Jack Cade
| Jack Cade | ||
|---|---|---|
| Algemene informatie | ||
| Bijnaam | John Mortimer | |
| Geboren | Onbekend Ierland | |
| Overleden | 12 juli 1450 Heathfield (Engeland | |
| Bekend van | Opstand tegen Hendrik VI van Engeland | |
Jack Cade (gestorven: Heathfield, 12 juni 1450) was een Engelse opstandeling die in opstand kwam tegen koning Hendrik VI van Engeland. Tijdens de opstand nam hij de naam John Mortimer aan, met deze naam impliceerde hij dat hij connecties had met de familie van de Hertog van York.[1]
Biografie
Jack Cade leefde in Sussex toen hij in 1449 werd verdacht van het vermoorden van een vrouw. Hij vluchtte naar Frankrijk en keerde vervolgens weer terug naar Engeland. Cade settelde zich in Kent waar hij zich voordeed als een arts. In juni 1450 stelde hij zich aan het hoofd van Kentse opstandelingen die streden tegen de recente belastingverhoging.[2] In deze tijd deed Cade zich voor als John Mortimer, maar in tegenstelling tot wat hij vertelde stond hij niet in contact met Richard van York die op dat moment in Ierland verbleef.[1] De naam Mortimer was afkomstig van de moeder van de Hertog van York, Anne Mortimer. Het gerucht ging dat Jack Cade koning Hendrik VI wilde vervangen door Richard van York. Cade zou volgens de adviseurs van de koning ook afkomstig zijn uit Ierland, waar enkele landerijen van de Mortimers lagen.[3]
Cade ontpopte zich een effectieve leider van de opstand en wist ook een programma van hervormingen samen te stellen. Met zijn legertje van opstandelingen trok hij westwaarts en op 11 juni bereikten ze Blackheath, nabij Londen. Enkele dagen later vonden er onderhandelingen plaats tussen de opstandelingen en de Kroon, maar deze leidde niet tot een akkoord. Hierop trokken de opstandelingen Kent weer in en wisten ze een strafexpeditie onder leiding van Humphrey en William Stafford te verslaan.[4]
Nadat in Londen ook opstanden tegen de koning uitbraken waarop Hendrik VI uiteindelijk de stad ontvluchtte trok Cade wederom op naar Blackheath.
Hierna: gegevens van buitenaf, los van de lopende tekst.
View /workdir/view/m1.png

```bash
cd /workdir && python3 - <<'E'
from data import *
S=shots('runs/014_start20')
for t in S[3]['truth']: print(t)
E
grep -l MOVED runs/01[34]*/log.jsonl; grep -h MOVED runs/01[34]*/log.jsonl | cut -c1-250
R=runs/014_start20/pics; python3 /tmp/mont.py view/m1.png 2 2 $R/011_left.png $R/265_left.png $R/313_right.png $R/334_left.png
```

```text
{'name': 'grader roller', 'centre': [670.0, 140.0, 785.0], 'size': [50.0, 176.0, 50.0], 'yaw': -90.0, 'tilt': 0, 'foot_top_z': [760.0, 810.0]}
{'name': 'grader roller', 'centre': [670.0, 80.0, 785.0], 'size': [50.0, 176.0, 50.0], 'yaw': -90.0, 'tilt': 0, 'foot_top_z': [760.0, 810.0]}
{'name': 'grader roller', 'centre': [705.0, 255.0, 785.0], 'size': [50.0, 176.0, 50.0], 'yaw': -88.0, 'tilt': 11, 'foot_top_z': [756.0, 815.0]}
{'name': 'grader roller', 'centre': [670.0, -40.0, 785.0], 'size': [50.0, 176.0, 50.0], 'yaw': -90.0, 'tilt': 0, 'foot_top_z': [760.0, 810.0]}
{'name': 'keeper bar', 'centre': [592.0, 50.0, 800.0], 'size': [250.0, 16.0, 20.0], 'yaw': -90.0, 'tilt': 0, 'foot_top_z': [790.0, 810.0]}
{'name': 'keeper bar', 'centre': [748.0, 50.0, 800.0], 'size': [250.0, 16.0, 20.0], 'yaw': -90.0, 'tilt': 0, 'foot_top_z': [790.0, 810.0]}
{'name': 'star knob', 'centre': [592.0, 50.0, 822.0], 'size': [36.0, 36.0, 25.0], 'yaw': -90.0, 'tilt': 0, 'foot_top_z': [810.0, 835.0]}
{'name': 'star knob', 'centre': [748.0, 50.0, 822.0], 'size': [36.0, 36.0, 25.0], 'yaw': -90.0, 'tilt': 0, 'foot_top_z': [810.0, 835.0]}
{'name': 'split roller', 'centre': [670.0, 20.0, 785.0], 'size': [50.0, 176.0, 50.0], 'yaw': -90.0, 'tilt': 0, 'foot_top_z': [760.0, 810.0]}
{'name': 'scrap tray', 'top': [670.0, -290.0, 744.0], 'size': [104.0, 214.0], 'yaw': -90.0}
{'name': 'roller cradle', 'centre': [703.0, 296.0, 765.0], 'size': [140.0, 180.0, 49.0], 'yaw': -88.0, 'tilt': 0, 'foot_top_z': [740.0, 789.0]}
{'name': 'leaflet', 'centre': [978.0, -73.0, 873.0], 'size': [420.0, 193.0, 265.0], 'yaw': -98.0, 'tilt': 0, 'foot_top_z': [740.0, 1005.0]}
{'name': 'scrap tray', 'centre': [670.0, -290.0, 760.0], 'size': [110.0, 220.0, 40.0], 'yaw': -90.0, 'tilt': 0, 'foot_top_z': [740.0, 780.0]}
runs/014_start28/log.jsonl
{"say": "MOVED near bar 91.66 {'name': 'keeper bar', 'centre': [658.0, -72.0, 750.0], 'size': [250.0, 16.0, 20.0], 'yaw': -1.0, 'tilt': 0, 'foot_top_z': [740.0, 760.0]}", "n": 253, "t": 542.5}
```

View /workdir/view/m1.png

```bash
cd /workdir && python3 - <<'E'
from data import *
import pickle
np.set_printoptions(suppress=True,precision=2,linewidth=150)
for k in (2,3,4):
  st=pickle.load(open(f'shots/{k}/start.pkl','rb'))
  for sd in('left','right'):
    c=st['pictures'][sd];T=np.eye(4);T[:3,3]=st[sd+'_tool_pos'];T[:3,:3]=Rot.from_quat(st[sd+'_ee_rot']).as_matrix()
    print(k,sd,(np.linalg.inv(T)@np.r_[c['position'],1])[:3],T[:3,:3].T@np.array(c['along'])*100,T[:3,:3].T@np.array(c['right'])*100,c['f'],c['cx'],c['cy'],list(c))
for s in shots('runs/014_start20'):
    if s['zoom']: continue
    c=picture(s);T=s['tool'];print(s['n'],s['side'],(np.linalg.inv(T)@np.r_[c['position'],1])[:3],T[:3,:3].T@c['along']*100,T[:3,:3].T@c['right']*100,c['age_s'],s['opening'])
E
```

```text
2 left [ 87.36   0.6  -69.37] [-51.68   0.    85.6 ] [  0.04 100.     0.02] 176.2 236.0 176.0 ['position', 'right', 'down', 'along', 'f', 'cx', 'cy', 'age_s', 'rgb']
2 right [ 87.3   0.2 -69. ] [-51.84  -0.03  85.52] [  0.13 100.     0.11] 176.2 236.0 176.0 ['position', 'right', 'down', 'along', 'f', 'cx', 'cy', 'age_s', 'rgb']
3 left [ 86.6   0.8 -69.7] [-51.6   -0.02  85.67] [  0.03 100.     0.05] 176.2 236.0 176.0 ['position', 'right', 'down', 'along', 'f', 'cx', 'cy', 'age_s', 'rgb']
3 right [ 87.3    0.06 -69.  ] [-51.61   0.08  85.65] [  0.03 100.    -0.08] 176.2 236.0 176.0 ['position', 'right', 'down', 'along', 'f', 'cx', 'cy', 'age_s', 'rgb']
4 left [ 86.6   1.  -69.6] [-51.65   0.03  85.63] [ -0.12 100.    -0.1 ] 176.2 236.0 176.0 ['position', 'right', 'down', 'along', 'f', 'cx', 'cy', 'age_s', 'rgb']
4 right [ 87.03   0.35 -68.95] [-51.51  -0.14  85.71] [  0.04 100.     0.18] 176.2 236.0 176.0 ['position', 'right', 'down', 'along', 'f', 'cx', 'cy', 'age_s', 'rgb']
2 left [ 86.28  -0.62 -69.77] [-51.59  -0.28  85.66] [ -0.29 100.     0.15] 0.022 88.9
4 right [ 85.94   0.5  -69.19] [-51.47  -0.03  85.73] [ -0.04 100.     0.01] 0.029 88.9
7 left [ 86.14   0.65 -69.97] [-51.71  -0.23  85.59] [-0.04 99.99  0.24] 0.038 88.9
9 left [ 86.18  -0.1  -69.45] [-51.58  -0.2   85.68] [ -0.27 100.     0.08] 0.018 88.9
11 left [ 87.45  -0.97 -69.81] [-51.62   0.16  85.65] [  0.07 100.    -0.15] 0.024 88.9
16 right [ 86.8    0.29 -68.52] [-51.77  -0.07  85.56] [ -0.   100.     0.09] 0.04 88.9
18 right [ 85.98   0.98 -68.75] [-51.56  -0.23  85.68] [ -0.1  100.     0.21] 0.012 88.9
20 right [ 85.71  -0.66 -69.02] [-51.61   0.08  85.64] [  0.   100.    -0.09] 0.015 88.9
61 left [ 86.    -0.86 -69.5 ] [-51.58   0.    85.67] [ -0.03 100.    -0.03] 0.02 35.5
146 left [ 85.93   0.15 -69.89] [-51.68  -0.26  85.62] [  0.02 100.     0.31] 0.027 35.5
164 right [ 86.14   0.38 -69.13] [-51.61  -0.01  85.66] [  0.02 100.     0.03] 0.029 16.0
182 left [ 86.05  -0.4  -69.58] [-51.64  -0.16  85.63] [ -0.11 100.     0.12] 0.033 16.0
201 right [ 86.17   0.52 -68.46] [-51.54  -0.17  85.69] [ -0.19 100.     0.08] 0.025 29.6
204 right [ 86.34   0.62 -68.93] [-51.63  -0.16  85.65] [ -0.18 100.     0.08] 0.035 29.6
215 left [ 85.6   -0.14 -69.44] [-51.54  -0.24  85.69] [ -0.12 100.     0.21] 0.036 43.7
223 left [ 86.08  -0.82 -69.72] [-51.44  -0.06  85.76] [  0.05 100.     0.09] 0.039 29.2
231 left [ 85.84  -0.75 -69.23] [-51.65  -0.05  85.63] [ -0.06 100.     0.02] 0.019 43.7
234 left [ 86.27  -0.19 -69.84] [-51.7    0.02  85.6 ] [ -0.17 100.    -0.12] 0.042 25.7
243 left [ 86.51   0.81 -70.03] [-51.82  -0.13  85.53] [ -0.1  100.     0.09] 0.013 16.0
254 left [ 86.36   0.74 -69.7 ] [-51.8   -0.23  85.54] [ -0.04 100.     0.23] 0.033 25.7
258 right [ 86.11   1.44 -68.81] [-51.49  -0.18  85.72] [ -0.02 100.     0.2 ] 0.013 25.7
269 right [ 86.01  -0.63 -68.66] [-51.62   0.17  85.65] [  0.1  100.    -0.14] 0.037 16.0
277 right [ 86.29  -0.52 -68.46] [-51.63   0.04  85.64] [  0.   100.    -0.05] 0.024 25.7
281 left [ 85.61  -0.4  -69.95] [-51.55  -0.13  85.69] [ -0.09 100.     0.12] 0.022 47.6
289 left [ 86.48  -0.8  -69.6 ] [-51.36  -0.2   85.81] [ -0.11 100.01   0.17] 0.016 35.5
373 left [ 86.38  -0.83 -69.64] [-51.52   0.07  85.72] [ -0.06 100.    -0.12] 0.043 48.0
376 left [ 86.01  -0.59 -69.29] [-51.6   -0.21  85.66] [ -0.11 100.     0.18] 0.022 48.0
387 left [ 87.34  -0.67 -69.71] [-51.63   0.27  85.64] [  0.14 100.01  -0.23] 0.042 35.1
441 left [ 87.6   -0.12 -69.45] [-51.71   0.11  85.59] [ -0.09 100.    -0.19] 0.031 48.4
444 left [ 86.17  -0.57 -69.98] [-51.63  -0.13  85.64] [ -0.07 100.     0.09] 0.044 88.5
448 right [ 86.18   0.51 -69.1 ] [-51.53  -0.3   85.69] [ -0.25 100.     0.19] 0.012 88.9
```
Op 2 juli bereikten ze Southwark. Een dag later trokken ze over London Bridge naar de hoofdstad waar de Londense militie hen probeerde te bevechten en konden uiteindelijk de stad innemen. Eenmaal in Londen zat Cade een rechtbank voor die de misdadigers van het regime moest straffen. Onder hen bevond zich ook de Lord High Treasurer James Fiennes die als eerste werd onthoofd op straat. Naast Fiennes werden nog enkele andere mensen geëxecuteerd.[5]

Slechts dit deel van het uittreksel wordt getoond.